Hoover won the Republican nomination in the 1928 presidential election after Republican President Calvin Coolidge announced that he would not be running for reelection. Hoover campaigned on Coolidge’s legacy of economic prosperity, pledging to support business, improve the quality of life of the nation’s farmers, and conduct a relatively isolationist foreign policy. Hoover was ambivalent about Prohibition, referring to it as a “great social and economic experiment,” but failing to back it wholeheartedly.4 Hoover won the election in a landslide against his Democratic opponent.
Once in office, Hoover sought to reform the nation’s regulatory system. He was not an advocate of a laissez-faire economy, but instead encouraged the voluntary cooperation of the federal government and big business. At Hoover’s direction, the Internal Revenue Service and the Justice Department prosecuted gangsters, including Al Capone, for tax evasion. Hoover considered himself a progressive, and this was reflected in some of his administration’s policies, including the reorganization of the Bureau of Indian Affairs, the organization of the Federal Bureau of Prisons, the closing of tax loopholes for the wealthiest Americans, the expansion of national park lands, and the strengthening of protections for labor.

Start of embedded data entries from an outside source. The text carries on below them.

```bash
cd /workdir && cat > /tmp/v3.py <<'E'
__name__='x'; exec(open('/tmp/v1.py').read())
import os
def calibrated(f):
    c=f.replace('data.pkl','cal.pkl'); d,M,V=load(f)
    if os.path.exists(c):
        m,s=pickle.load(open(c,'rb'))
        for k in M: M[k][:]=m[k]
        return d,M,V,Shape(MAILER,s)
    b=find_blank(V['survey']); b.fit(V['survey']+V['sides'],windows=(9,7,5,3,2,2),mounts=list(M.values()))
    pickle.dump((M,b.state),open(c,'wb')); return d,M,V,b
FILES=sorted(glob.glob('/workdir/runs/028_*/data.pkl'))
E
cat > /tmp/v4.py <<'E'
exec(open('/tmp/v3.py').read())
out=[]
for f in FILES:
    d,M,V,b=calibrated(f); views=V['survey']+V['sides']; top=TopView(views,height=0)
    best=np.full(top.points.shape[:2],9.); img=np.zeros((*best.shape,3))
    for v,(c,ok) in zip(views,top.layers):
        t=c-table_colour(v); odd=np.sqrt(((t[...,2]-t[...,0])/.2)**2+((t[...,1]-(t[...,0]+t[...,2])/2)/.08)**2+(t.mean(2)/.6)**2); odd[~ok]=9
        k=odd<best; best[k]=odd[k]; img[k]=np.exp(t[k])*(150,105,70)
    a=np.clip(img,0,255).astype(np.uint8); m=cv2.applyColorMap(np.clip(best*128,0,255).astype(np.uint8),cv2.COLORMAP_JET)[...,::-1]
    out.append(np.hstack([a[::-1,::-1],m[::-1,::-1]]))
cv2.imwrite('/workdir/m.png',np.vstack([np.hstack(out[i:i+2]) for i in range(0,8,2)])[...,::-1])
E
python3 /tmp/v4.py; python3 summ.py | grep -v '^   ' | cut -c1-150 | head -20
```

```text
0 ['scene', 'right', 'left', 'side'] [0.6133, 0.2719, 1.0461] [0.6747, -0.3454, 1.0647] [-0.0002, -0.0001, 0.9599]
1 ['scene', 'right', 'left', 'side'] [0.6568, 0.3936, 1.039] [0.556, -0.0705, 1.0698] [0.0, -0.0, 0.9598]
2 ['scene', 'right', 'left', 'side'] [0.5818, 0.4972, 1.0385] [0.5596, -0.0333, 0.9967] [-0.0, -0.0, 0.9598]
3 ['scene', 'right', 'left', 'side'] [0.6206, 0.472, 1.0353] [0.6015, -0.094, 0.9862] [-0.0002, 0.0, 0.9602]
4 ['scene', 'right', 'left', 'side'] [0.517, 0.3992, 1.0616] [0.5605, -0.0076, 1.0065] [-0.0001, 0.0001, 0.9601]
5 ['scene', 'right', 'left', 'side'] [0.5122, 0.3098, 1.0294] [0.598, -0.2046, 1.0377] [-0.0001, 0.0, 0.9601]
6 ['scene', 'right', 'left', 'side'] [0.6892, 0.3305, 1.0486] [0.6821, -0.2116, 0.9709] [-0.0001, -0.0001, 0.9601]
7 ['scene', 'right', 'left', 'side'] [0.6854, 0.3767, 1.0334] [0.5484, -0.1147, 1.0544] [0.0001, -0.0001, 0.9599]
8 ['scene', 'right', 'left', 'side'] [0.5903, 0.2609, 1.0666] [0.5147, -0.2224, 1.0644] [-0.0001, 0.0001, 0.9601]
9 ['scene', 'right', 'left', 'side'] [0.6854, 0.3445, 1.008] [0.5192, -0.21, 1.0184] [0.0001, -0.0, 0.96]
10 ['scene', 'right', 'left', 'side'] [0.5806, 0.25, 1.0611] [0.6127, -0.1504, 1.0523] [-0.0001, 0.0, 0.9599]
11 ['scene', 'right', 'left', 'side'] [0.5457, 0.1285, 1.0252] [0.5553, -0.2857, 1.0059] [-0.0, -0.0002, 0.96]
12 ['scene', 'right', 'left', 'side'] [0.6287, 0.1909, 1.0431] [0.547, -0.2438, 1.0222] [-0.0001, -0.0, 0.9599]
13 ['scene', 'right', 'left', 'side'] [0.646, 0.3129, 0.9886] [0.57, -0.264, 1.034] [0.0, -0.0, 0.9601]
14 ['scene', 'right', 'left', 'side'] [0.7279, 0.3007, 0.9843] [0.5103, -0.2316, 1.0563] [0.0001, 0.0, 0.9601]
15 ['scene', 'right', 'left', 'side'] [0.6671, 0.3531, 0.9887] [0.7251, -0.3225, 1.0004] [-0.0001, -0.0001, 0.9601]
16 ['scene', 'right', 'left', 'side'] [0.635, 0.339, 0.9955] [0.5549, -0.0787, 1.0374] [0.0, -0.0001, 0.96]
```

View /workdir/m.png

Hoover’s most notable foreign policy achievements were in Latin America. His administration laid the groundwork for what became the Good Neighbor Policy under Hoover's successor Franklin D. Roosevelt. The Good Neighbor policy explicitly disavowed military interventionism in hemispheric relations. Hoover himself embarked upon a goodwill tour in Latin America, traveling to ten countries and delivering pledges to reduce US political and military interference in the domestic affairs of Latin American countries. Hoover also successfully mediated a dispute between Chile and Peru over land.

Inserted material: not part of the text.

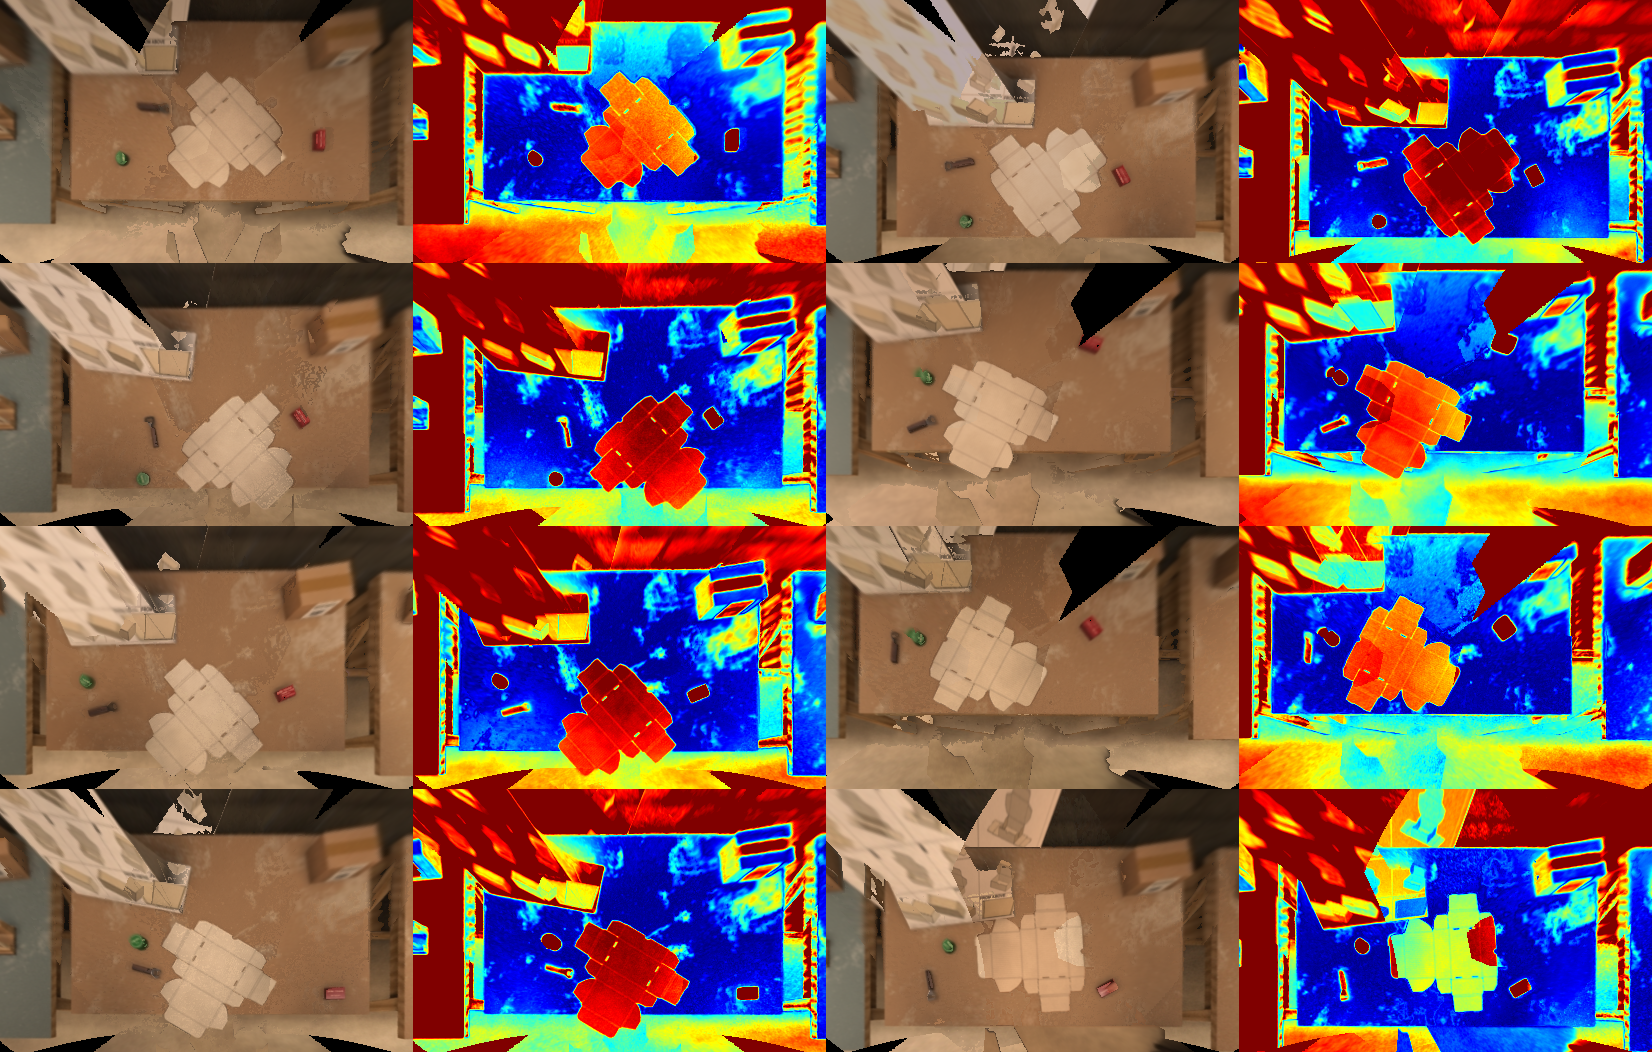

Hoover and the Great Depression

In 1929, the stock market crash catalyzed the onset of the Great Depression.5 Though Hoover has gained a reputation for dithering in the face of economic peril, his administration actually pursued measures that helped lay the basis for Roosevelt’s New Deal. Hoover launched a massive public works program, part of which included funding for construction of the Hoover Dam on the Colorado River. His administration implemented stronger protections for labor and substantially increased federal subsidies for agriculture.6 Hoover also played a key role in passing the Glass-Steagall Act of 1932, which limited the activities of commercial banks in an attempt to stabilize the banking sector.

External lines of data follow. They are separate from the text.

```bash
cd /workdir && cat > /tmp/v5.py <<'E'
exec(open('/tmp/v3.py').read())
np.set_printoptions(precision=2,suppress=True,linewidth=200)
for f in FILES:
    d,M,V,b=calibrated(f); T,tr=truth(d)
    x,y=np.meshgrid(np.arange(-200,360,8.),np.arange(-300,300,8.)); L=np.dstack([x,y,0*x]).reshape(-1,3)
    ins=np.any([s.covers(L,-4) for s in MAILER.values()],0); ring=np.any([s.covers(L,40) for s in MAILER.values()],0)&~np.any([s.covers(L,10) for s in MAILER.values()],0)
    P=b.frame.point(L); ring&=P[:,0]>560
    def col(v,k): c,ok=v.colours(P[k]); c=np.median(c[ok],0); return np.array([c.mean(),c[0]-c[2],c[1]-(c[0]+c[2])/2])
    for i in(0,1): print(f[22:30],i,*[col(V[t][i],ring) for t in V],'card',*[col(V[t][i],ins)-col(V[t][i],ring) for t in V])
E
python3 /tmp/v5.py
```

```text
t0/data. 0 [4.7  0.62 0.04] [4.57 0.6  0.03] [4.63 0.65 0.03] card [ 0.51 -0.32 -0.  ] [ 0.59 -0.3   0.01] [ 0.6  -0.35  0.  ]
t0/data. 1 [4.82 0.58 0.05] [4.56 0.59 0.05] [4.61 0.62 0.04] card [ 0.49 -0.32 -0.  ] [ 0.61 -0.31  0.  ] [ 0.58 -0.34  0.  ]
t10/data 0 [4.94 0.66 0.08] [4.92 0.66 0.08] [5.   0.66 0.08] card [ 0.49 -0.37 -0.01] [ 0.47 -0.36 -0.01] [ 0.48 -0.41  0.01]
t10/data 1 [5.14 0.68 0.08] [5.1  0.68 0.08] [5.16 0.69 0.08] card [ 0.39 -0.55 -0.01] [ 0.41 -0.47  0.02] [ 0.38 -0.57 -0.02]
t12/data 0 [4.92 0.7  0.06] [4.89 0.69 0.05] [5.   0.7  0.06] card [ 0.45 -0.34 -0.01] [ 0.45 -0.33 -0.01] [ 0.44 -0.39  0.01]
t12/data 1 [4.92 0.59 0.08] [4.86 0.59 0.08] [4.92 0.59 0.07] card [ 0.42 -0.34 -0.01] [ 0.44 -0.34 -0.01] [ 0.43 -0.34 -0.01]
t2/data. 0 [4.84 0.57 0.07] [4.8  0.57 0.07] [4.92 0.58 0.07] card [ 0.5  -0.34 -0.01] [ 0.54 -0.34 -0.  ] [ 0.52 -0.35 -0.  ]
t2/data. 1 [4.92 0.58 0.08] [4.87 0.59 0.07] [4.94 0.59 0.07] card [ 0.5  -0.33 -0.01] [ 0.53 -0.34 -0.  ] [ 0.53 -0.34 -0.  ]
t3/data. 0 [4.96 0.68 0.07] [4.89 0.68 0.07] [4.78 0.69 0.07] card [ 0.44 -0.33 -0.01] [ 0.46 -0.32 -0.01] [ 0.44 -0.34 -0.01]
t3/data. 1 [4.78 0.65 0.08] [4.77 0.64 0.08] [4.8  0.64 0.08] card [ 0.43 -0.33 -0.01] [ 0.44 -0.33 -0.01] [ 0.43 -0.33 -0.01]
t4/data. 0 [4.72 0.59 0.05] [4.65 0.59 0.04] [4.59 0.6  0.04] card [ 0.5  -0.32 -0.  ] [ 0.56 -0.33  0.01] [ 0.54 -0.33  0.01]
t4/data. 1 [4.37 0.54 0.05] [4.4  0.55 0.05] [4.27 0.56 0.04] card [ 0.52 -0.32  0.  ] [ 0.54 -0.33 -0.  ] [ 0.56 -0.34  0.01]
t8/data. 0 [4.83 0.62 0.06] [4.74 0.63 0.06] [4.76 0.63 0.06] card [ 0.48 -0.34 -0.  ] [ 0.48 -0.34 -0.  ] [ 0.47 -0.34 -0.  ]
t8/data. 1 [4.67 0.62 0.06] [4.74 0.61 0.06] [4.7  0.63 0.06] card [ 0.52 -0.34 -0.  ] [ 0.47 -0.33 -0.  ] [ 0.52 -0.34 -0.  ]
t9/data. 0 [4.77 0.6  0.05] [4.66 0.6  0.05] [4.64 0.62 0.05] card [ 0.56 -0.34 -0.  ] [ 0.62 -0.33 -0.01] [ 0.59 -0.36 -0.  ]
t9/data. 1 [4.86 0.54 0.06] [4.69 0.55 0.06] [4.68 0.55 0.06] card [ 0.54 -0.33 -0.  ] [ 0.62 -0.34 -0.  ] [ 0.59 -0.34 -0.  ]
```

Photograph of the Hoover Dam under construction.
Photograph of the Hoover Dam under construction. Image credit: Wikimedia Commons
However, many of these policies were not immediately effective, and some of the administration’s actions actually worsened the effects of the depression. The Smoot-Hawley Tariff Act, for instance, which Hoover signed reluctantly, raised tariffs on thousands of imported goods and initiated a trade war between the United States and Europe, thereby exacerbating the global economic downturn.7
Although Hoover ran for reelection in 1932, his inability to mitigate the negative economic consequences of the Great Depression had made him widely unpopular. He lost the election to Democrat Franklin D. Roosevelt.

Jak uważasz?

Did Hoover’s early career effectively prepare him for the presidency? Why or why not?
What were Hoover’s greatest accomplishments as president? What were his most consequential shortcomings?
How would you characterize the Hoover administration’s response to the Great Depression?